It's not good when the panic-button goes off!
Hi Karen, my publishers have told me I've no need to worry. So I've switched off the panic button and am now busy doing the final proofreading.
Jean, I don't want to worry you but in my experience publishers don't always deliver on their promises. You have a very small window on publication to gain attention - so you need to think proactively and as early as possible. Did your publisher ask you to let them know about local newspapers, bookshops, radio where you can promote your book? If so, have they been in touch with those outlets and sent proof copies? Also, think of articles you could offer in local and special-interest magazines.

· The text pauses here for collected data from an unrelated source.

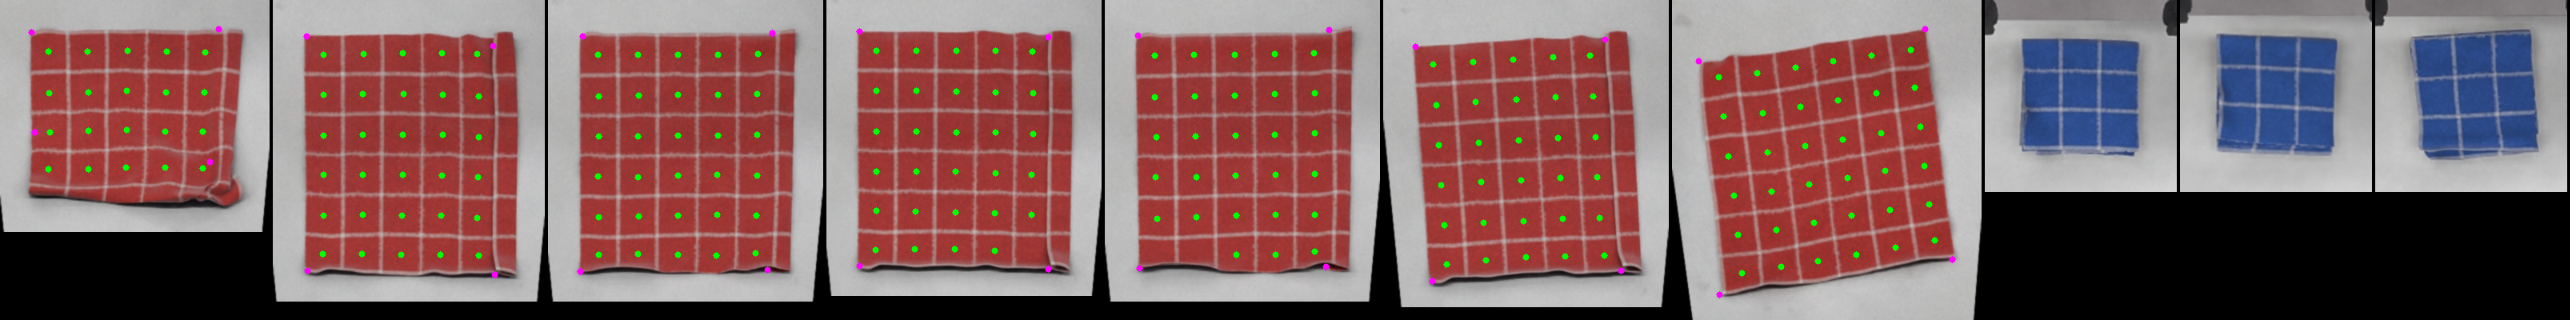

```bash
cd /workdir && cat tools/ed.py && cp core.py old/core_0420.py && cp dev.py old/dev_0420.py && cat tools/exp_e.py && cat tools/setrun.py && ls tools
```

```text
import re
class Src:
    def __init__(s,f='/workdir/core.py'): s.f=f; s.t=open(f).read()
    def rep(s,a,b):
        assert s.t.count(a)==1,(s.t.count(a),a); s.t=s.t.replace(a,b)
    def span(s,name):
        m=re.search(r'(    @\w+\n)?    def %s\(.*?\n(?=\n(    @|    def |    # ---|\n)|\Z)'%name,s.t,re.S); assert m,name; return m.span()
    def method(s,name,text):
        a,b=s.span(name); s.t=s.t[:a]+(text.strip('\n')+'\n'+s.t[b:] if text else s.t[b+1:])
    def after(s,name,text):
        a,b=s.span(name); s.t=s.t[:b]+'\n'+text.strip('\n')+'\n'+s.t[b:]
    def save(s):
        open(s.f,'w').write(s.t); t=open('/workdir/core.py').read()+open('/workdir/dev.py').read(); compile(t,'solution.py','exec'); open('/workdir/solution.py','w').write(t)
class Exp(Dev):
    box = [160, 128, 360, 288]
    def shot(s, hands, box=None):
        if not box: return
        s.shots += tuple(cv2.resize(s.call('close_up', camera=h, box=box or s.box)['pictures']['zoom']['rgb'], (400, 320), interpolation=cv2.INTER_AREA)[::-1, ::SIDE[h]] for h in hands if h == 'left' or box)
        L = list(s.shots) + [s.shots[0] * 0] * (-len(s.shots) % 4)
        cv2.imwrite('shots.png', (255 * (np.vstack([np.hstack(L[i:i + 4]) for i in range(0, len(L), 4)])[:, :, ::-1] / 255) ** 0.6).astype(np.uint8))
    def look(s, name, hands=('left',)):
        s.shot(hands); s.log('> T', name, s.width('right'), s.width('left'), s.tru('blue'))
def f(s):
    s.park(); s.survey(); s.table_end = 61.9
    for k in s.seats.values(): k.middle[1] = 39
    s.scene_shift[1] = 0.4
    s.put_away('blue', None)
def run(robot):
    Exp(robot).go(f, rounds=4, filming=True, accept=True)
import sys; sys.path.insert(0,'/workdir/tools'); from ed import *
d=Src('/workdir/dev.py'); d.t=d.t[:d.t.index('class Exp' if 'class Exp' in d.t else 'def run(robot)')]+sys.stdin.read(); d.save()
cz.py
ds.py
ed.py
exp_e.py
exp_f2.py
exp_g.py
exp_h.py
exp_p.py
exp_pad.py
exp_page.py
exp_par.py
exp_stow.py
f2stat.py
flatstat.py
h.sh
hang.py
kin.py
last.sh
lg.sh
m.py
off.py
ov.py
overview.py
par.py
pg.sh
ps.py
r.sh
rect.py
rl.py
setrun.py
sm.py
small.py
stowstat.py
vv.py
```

When I wrote The Chase, because it's set in the Dordogne, we targeted the ex-pat community in France and I managed to get an article published in Living France about the house we owned and the two major burglaries we'd had there, as a way of getting publicity for the novel. I had to approach Living France myself after faffing and delays by my publisher. I discovered that you have to be quite pushy and pin a confident grin on your face as you ring up editors and go into bookshops offering to sign copies or give a reading. You get turned down a lot - but any promotional success helps - and these days with the internet it's much easier. Have you thought of setting up a website for the book itself? The main thing is to have a lot of brass neck - as the agent Jonny Geller says, nobody but nobody will care about your book as much as you do. Good luck with it all! I wishe you all the best for 2009 :)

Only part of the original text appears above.